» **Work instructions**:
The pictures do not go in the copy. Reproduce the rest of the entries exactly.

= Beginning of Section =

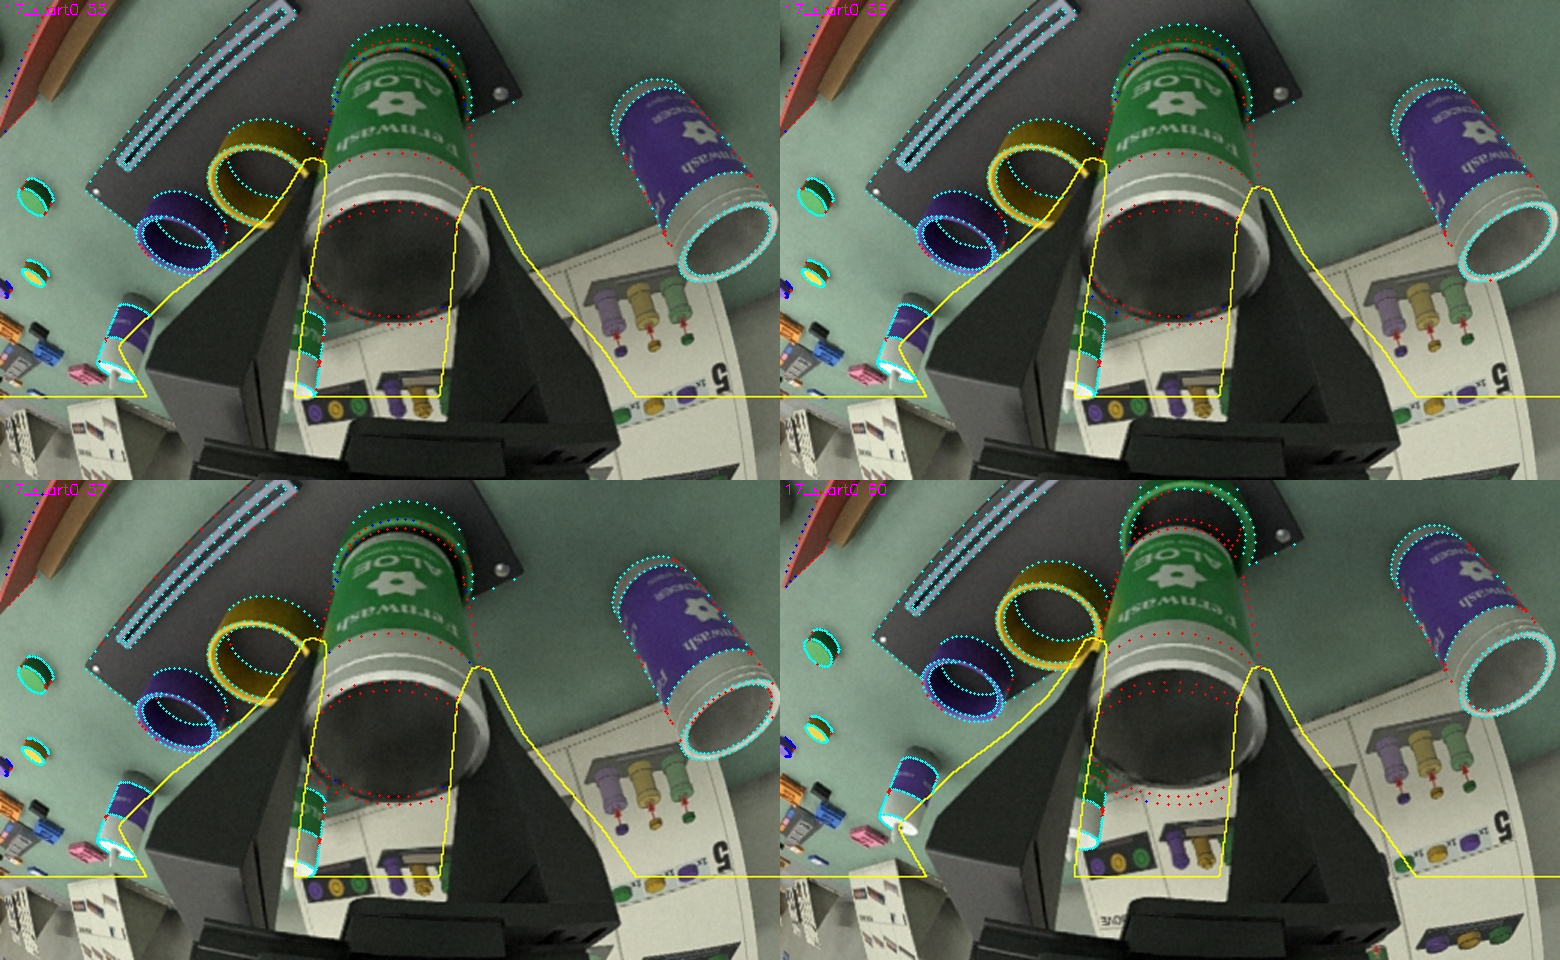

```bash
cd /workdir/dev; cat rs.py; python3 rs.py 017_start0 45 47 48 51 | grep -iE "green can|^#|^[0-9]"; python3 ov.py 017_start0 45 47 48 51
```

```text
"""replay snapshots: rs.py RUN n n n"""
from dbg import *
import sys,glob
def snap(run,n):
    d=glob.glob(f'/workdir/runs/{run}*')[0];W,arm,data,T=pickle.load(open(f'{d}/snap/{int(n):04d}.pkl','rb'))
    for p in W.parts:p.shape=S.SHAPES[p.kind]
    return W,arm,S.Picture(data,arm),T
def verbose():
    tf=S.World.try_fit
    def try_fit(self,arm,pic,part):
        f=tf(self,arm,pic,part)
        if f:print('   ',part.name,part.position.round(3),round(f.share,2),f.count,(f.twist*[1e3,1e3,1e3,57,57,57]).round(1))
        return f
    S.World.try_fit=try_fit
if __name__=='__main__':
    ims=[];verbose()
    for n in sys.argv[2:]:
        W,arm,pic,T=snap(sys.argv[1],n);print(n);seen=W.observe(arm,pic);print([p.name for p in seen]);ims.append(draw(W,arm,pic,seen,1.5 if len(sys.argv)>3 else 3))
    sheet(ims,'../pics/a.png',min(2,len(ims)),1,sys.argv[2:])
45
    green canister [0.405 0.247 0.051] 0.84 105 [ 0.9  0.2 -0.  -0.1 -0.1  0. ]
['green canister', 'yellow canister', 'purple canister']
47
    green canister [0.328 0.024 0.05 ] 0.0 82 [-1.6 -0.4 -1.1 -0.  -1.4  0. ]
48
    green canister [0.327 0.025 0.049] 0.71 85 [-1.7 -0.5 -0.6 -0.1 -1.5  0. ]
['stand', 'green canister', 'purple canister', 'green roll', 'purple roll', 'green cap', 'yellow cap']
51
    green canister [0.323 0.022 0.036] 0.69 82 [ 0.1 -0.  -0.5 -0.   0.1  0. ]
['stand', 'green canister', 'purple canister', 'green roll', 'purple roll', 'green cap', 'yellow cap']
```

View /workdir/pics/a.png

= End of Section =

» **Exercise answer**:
```bash
cd /workdir/dev; cat rs.py; python3 rs.py 017_start0 45 47 48 51 | grep -iE "green can|^#|^[0-9]"; python3 ov.py 017_start0 45 47 48 51
```

```text
"""replay snapshots: rs.py RUN n n n"""
from dbg import *
import sys,glob
def snap(run,n):
    d=glob.glob(f'/workdir/runs/{run}*')[0];W,arm,data,T=pickle.load(open(f'{d}/snap/{int(n):04d}.pkl','rb'))
    for p in W.parts:p.shape=S.SHAPES[p.kind]
    return W,arm,S.Picture(data,arm),T
def verbose():
    tf=S.World.try_fit
    def try_fit(self,arm,pic,part):
        f=tf(self,arm,pic,part)
        if f:print('   ',part.name,part.position.round(3),round(f.share,2),f.count,(f.twist*[1e3,1e3,1e3,57,57,57]).round(1))
        return f
    S.World.try_fit=try_fit
if __name__=='__main__':
    ims=[];verbose()
    for n in sys.argv[2:]:
        W,arm,pic,T=snap(sys.argv[1],n);print(n);seen=W.observe(arm,pic);print([p.name for p in seen]);ims.append(draw(W,arm,pic,seen,1.5 if len(sys.argv)>3 else 3))
    sheet(ims,'../pics/a.png',min(2,len(ims)),1,sys.argv[2:])
45
    green canister [0.405 0.247 0.051] 0.84 105 [ 0.9  0.2 -0.  -0.1 -0.1  0. ]
['green canister', 'yellow canister', 'purple canister']
47
    green canister [0.328 0.024 0.05 ] 0.0 82 [-1.6 -0.4 -1.1 -0.  -1.4  0. ]
48
    green canister [0.327 0.025 0.049] 0.71 85 [-1.7 -0.5 -0.6 -0.1 -1.5  0. ]
['stand', 'green canister', 'purple canister', 'green roll', 'purple roll', 'green cap', 'yellow cap']
51
    green canister [0.323 0.022 0.036] 0.69 82 [ 0.1 -0.  -0.5 -0.   0.1  0. ]
['stand', 'green canister', 'purple canister', 'green roll', 'purple roll', 'green cap', 'yellow cap']
```

View /workdir/pics/a.png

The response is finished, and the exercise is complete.